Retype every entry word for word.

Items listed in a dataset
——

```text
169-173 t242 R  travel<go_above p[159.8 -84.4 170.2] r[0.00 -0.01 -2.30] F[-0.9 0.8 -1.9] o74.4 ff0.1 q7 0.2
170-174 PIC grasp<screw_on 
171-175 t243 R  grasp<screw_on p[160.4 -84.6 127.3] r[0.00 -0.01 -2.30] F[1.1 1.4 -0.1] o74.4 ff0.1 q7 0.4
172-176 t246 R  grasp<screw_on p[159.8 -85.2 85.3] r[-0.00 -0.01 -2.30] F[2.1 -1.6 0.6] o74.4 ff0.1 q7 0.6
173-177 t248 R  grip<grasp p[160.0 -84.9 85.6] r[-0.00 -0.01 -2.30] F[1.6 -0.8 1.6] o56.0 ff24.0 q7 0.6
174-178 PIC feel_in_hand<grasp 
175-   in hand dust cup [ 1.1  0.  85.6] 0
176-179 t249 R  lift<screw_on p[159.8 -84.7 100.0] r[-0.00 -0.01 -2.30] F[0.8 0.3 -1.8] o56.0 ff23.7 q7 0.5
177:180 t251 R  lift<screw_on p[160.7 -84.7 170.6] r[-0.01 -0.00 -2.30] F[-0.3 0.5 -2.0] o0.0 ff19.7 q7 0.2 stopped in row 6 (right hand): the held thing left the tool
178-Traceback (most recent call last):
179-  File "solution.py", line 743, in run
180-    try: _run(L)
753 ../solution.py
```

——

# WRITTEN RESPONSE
```text
169-173 t242 R  travel<go_above p[159.8 -84.4 170.2] r[0.00 -0.01 -2.30] F[-0.9 0.8 -1.9] o74.4 ff0.1 q7 0.2
170-174 PIC grasp<screw_on 
171-175 t243 R  grasp<screw_on p[160.4 -84.6 127.3] r[0.00 -0.01 -2.30] F[1.1 1.4 -0.1] o74.4 ff0.1 q7 0.4
172-176 t246 R  grasp<screw_on p[159.8 -85.2 85.3] r[-0.00 -0.01 -2.30] F[2.1 -1.6 0.6] o74.4 ff0.1 q7 0.6
173-177 t248 R  grip<grasp p[160.0 -84.9 85.6] r[-0.00 -0.01 -2.30] F[1.6 -0.8 1.6] o56.0 ff24.0 q7 0.6
174-178 PIC feel_in_hand<grasp 
175-   in hand dust cup [ 1.1  0.  85.6] 0
176-179 t249 R  lift<screw_on p[159.8 -84.7 100.0] r[-0.00 -0.01 -2.30] F[0.8 0.3 -1.8] o56.0 ff23.7 q7 0.5
177:180 t251 R  lift<screw_on p[160.7 -84.7 170.6] r[-0.01 -0.00 -2.30] F[-0.3 0.5 -2.0] o0.0 ff19.7 q7 0.2 stopped in row 6 (right hand): the held thing left the tool
178-Traceback (most recent call last):
179-  File "solution.py", line 743, in run
180-    try: _run(L)
753 ../solution.py
```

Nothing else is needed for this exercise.